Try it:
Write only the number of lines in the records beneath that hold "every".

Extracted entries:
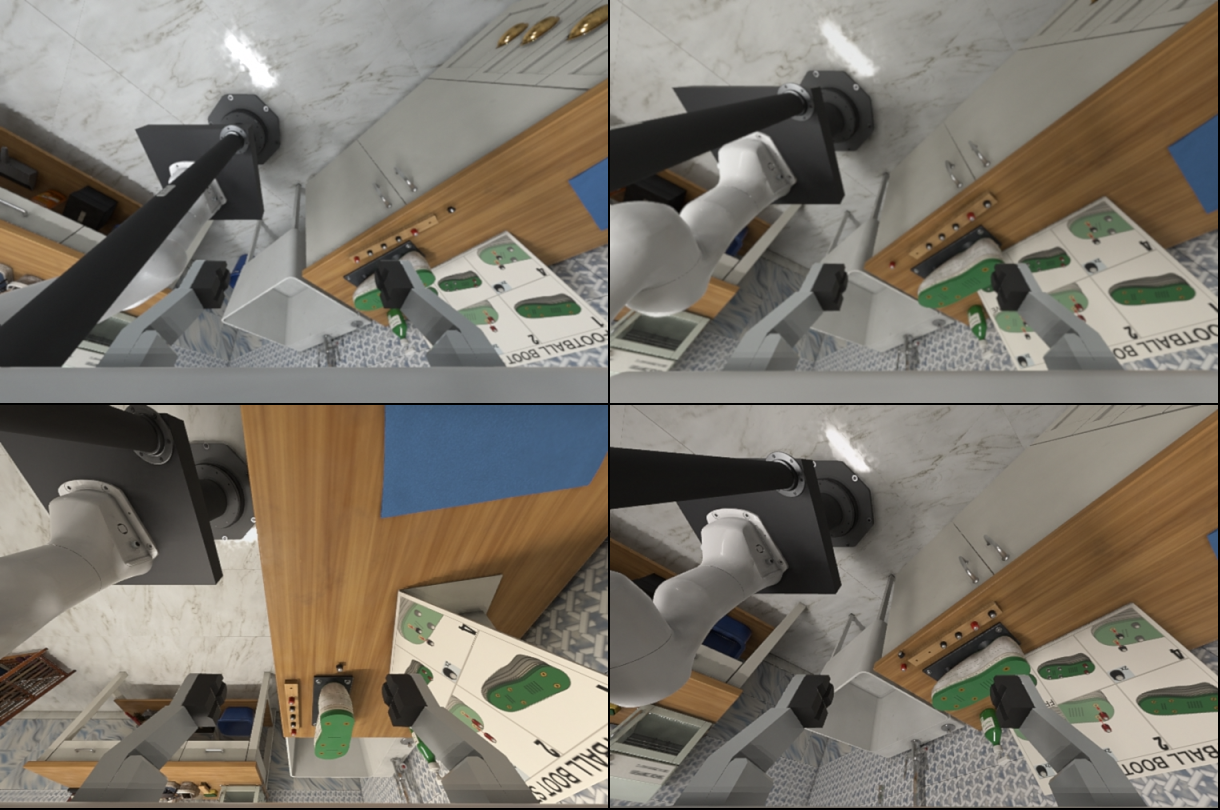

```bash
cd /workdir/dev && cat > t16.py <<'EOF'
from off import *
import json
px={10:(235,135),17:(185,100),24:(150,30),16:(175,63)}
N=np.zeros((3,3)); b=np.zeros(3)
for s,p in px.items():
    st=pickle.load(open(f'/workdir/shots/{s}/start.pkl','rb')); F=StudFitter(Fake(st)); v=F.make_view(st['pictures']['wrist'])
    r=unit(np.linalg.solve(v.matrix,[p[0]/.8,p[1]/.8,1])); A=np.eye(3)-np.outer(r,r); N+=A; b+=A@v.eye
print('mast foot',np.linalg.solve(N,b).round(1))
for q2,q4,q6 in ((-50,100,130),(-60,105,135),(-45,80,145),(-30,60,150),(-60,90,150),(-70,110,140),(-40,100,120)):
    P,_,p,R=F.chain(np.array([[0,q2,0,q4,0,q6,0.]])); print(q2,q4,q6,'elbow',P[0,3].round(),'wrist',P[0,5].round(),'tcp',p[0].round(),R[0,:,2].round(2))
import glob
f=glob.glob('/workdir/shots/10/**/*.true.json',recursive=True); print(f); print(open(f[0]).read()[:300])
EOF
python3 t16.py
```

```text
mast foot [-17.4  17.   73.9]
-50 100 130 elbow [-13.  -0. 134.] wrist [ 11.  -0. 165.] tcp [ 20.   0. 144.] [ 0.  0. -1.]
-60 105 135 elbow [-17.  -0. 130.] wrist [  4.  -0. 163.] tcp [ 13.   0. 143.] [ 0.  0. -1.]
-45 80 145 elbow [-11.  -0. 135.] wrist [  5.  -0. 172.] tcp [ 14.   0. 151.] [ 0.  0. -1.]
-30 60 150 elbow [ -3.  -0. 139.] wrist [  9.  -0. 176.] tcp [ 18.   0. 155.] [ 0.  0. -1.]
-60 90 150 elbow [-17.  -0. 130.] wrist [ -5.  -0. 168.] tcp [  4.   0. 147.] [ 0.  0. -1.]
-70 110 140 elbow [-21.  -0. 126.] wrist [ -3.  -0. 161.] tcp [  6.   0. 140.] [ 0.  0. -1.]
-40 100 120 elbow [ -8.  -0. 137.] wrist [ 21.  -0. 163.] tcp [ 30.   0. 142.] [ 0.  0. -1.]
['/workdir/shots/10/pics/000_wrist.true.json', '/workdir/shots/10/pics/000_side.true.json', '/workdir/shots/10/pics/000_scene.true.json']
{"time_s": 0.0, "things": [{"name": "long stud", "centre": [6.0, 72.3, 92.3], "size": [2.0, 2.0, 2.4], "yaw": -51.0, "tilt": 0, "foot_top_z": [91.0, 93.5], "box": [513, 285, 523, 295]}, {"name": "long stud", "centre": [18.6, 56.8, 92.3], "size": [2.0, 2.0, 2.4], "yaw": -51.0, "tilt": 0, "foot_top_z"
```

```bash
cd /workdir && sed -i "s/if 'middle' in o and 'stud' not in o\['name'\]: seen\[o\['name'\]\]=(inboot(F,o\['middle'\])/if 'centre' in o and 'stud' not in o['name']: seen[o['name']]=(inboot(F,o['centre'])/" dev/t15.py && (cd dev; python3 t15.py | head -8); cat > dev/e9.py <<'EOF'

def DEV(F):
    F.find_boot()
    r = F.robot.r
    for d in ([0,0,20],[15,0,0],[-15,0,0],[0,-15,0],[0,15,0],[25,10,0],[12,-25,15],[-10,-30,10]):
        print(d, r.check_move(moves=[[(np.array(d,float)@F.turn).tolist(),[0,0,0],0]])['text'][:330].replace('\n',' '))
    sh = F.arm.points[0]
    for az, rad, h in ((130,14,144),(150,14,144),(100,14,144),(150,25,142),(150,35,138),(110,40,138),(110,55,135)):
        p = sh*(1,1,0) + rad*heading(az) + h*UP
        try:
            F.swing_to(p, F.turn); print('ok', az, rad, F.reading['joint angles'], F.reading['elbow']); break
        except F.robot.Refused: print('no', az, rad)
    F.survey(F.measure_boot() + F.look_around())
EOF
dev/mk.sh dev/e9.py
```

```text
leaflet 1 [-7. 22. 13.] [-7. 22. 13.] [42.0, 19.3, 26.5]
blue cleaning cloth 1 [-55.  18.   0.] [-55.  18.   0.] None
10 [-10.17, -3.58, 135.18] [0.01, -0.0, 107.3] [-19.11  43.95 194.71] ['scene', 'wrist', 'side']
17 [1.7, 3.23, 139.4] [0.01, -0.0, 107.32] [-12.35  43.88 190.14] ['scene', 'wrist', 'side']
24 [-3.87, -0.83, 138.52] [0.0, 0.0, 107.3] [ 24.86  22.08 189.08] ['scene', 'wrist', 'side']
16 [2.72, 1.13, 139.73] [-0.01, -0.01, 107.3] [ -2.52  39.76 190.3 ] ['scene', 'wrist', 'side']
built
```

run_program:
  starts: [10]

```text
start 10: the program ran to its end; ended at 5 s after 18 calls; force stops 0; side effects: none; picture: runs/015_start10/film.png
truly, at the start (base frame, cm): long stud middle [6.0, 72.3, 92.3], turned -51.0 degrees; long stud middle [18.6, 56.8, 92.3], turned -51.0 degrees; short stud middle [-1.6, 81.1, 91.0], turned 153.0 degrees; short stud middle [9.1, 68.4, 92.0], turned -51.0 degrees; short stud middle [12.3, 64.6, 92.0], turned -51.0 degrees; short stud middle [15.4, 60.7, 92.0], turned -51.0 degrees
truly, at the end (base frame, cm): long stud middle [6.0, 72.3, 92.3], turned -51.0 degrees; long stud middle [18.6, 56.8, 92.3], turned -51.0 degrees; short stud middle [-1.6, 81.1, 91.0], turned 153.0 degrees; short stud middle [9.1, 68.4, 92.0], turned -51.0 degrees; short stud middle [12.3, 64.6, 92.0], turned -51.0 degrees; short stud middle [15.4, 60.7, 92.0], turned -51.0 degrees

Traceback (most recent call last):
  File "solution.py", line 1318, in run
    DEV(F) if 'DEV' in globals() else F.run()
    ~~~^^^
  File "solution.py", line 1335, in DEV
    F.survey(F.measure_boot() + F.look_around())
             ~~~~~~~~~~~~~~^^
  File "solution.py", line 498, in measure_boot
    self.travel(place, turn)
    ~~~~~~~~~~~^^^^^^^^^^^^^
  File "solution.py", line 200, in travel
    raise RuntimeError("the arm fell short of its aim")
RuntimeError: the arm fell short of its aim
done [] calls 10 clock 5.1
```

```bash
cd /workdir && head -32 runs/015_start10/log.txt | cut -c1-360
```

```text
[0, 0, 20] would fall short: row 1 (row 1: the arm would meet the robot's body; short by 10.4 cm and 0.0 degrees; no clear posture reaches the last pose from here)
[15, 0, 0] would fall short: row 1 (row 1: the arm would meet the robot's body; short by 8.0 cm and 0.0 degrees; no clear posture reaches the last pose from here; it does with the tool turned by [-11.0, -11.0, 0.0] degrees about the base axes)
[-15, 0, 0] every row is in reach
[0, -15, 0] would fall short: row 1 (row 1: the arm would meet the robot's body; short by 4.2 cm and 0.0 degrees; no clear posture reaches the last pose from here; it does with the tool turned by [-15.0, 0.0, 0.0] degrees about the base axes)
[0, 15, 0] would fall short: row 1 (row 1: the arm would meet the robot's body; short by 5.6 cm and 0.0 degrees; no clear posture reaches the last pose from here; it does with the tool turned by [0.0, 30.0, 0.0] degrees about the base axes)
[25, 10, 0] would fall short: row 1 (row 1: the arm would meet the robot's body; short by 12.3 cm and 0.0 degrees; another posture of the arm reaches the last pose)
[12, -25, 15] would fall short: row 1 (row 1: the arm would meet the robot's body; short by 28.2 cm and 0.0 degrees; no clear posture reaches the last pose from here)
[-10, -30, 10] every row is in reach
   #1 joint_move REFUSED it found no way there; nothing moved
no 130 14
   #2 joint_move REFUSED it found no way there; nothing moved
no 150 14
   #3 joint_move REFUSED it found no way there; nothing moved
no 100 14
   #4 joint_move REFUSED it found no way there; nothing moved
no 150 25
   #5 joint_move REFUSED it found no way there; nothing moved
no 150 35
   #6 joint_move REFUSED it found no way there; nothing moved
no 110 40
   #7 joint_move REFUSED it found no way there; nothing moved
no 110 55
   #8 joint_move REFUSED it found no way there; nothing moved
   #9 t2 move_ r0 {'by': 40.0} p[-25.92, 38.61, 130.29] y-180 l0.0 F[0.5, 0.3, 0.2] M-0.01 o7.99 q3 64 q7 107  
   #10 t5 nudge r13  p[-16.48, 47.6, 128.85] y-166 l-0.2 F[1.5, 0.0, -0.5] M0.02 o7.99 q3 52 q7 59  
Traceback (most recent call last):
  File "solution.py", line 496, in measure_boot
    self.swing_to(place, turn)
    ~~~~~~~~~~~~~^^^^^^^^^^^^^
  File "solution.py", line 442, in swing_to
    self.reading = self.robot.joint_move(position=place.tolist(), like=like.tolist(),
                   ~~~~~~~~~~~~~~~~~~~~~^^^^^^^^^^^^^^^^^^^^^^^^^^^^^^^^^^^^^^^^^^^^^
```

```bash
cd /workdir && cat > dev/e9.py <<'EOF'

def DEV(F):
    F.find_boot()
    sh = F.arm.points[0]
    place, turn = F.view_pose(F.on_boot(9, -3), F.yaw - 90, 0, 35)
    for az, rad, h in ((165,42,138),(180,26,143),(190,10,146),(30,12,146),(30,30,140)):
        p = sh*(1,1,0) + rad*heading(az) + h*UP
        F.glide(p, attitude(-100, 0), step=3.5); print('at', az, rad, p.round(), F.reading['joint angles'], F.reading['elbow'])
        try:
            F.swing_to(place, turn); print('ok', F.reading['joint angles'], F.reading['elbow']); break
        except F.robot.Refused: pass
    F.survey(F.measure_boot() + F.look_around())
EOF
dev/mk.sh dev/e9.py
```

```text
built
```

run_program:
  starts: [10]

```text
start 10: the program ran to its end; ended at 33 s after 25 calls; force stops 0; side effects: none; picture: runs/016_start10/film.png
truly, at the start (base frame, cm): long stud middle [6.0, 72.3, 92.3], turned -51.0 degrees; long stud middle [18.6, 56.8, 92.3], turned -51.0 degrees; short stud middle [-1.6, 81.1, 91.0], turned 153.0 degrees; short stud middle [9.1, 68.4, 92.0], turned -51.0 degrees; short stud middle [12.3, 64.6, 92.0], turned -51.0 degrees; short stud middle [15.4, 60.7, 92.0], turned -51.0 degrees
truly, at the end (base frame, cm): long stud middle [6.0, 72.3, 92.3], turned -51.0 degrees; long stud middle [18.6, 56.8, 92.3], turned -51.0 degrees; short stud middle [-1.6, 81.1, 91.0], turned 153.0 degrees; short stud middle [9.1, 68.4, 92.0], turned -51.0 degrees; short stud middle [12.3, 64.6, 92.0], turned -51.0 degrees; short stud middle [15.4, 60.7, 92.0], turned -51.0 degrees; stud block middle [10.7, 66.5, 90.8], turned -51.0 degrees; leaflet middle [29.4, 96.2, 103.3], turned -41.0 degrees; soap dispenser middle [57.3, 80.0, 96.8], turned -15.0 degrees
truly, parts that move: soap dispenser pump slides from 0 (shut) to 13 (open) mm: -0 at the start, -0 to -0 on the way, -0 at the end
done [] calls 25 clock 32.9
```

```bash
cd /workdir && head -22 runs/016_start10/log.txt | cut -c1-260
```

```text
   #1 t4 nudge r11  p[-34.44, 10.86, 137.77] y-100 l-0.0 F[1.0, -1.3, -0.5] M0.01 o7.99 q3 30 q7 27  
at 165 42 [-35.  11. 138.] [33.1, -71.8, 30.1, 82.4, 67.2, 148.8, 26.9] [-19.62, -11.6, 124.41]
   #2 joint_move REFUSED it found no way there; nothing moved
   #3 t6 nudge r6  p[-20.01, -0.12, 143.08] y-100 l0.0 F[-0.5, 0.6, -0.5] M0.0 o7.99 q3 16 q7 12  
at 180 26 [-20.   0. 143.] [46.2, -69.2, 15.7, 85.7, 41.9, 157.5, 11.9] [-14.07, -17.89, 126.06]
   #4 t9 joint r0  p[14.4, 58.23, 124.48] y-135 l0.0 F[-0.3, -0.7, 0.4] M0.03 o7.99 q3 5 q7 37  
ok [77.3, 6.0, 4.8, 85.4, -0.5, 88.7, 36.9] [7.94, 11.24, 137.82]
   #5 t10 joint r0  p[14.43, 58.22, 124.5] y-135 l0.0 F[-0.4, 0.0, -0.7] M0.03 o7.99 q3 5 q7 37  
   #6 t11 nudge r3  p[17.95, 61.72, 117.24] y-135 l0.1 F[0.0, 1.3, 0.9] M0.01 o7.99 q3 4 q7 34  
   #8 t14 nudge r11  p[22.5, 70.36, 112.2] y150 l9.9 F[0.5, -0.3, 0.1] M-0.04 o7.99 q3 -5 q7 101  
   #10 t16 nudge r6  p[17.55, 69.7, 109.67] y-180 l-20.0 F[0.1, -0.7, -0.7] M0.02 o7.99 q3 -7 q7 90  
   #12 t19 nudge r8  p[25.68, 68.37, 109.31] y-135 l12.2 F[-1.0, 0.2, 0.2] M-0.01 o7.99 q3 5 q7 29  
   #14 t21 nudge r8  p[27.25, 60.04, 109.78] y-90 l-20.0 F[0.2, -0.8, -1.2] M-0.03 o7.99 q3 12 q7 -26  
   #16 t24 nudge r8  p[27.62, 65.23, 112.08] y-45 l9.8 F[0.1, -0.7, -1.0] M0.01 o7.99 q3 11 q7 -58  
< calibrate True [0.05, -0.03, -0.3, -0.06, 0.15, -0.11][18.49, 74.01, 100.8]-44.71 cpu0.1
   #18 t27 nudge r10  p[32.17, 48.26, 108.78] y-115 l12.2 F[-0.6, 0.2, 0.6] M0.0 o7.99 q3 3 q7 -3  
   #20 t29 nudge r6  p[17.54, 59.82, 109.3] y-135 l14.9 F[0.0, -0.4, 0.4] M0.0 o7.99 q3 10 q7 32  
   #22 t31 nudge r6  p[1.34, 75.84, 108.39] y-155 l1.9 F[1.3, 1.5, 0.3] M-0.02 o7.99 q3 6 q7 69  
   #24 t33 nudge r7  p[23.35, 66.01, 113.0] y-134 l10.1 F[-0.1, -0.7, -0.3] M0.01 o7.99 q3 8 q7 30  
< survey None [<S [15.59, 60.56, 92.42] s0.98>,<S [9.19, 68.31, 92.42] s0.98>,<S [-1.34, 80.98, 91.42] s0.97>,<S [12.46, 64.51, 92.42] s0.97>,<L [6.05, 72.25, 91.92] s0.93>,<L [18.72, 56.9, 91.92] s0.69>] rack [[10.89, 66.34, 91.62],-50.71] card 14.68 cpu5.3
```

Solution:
2